Bei aller Sympathie für große Träume: Sollte die Wiener Kammeroper ihren neuen Kurs fortsetzen, wären bauliche Adaptionen ratsam. An der Außenfront ließe sich dies einfach verwirklichen: Das Theater am Wiener Fleischmarkt, das neuerdings lieber große Reißer als Kammeropern spielt, könnte die ersten sechs Lettern seines Namens, also vom K bis zum R, abmontieren. Innenseitig müsste man allerdings radikaler zu Werke gehen: Da gälte es, die historischen Theaterwände einzureißen, die angrenzenden Liegenschaften aufzukaufen, die Bühne und den Orchestergraben zu vergrößern, kurzum: jene Voraussetzungen zu schaffen, um der großen Oper wirklich lebenswürdigen Raum zu sichern.

Stattdessen präsentiert sich die Souterrain-Bühne seit längerem immer wieder als Bastelkeller für Kuriositäten. Bisheriger Tiefpunkt: ein "Don Carlos" im Vorjahr in strichdünner Orchesterfassung mit bewegungsarmen Sängern. Wiewohl das unwesentlich sinnvoller wirkte als ein Fußballmatch in der Telefonzelle, ist dem Haus, das vom Theater an der Wien bespielt wird, der Appetit auf Grand opéra nicht vergangen: Seit Dienstag läuft hier Charles Gounods "Faust" in der Pariser Fassung von 1869.

Immerhin: Die Orchester-Bearbeitung von Leonard Eröd beschäftigt (neben Solo-Bläsern) ein Dutzend Streicher und setzt damit einen Hauch von Klangfülle frei. Der Effekt ist dennoch paradox: Gerade wenn Dirigent Giancarlo Rizzi tänzerischen Drive entwickelt, wenn das Wiener Kammerorchester blitzsauber intoniert und die Sänger Feuer fangen, verdeutlicht sich, wie viel Sinnlichkeit diese Musik besäße, würde man sie nach Gounods Willen spielen.

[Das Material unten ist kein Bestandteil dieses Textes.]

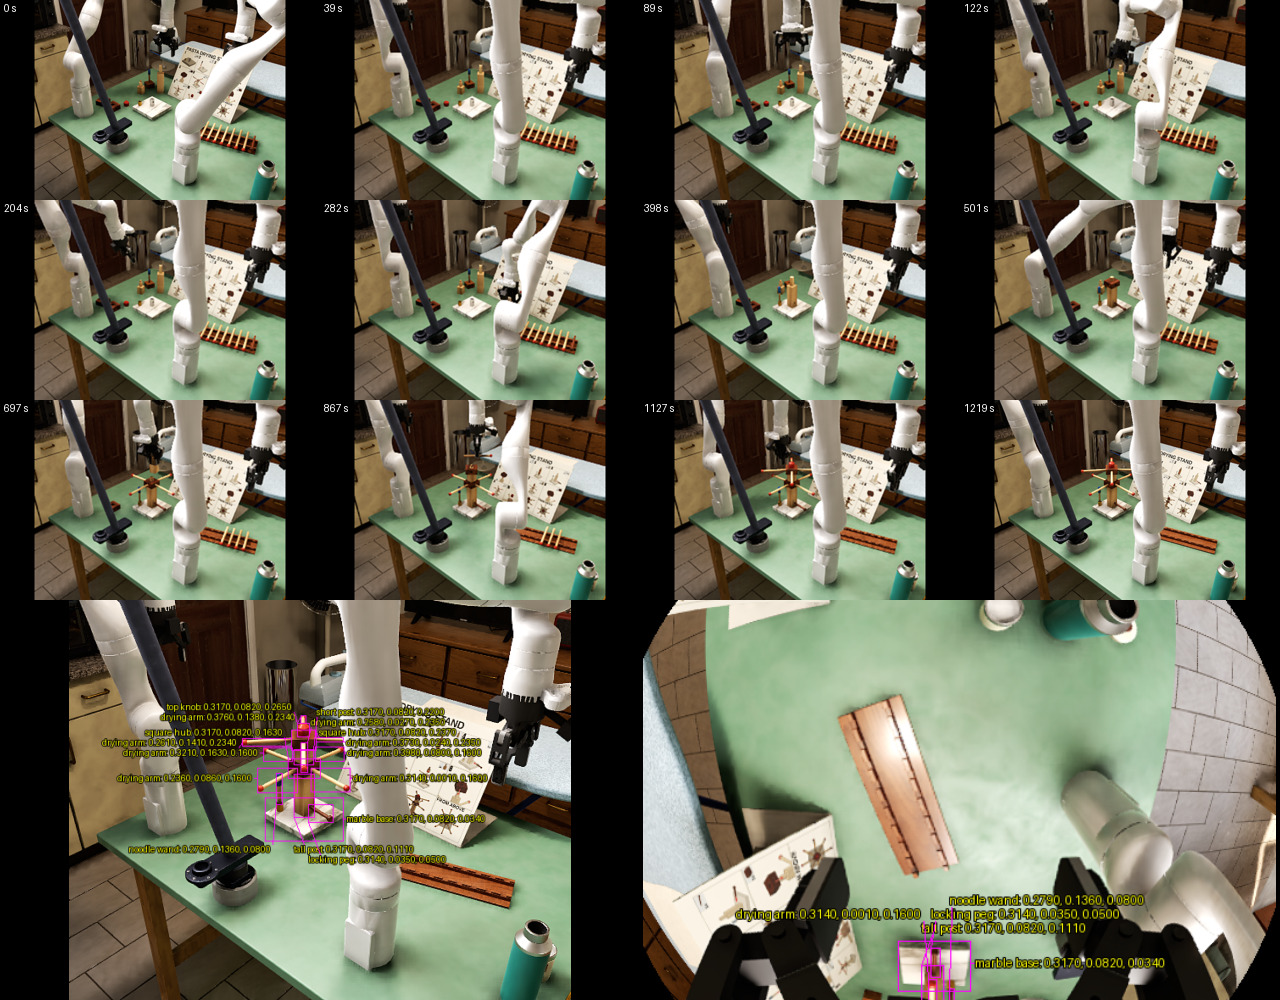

Puppenmacher Nikolaus Habjan bewirtschaftet die Bühne, auch er hat Abstriche vorgenommen: Nur der Mephisto erhält ein körpergroßes Double, die übrigen Puppen, schmächtig anzusehen, werden von Sängern herumgetragen dabei und mehr oder minder bewegt. Die Kleinfiguren haben in diesem Multitasking öfters das Nachsehen, verkommen dann zum Accessoire. Es stellen sich aber auch Höhepunkte ein, in denen Habjans Geschöpfe wie Seelenspiegel wirken: Während sich Faust und Gretchen noch ansingen, knutschen die Alter Egos längst. Und wie sich die gefallene Geliebte dann in der Gefängniszelle fühlt, veranschaulicht eine schaurige Puppenkreuzigung im Hintergrund. Auch Slapstick stellt sich in den drei Opernstunden ein, reißt dem Publikum den Beifall aus den Händen: Ein Trüppchen Minidämonen veranstaltet einen Höllentanz zur Ballettmusik.

Großes Gretchen

Durchwachsen dagegen die Leistungen der Sängerschaft. Quentin Desgeorges (Faust) besitzt ein kerniges Timbre, aber nicht immer die volle Kontrolle darüber; Dumitru Madarasan (Mephistopheles) überzeugt eher im druckvollen Moment, Kristjan Johannesson (Valentin) im süffigen. Dagegen erfreut Ghazal Kazemi (Siebel) ohne Wenn und Aber mit klaren Vokallinien, und Jenna Siladie begeistert als spitzentonsicheres Gretchen restlos: eine Empfehlung, auch für einen echten Gounod-Abend.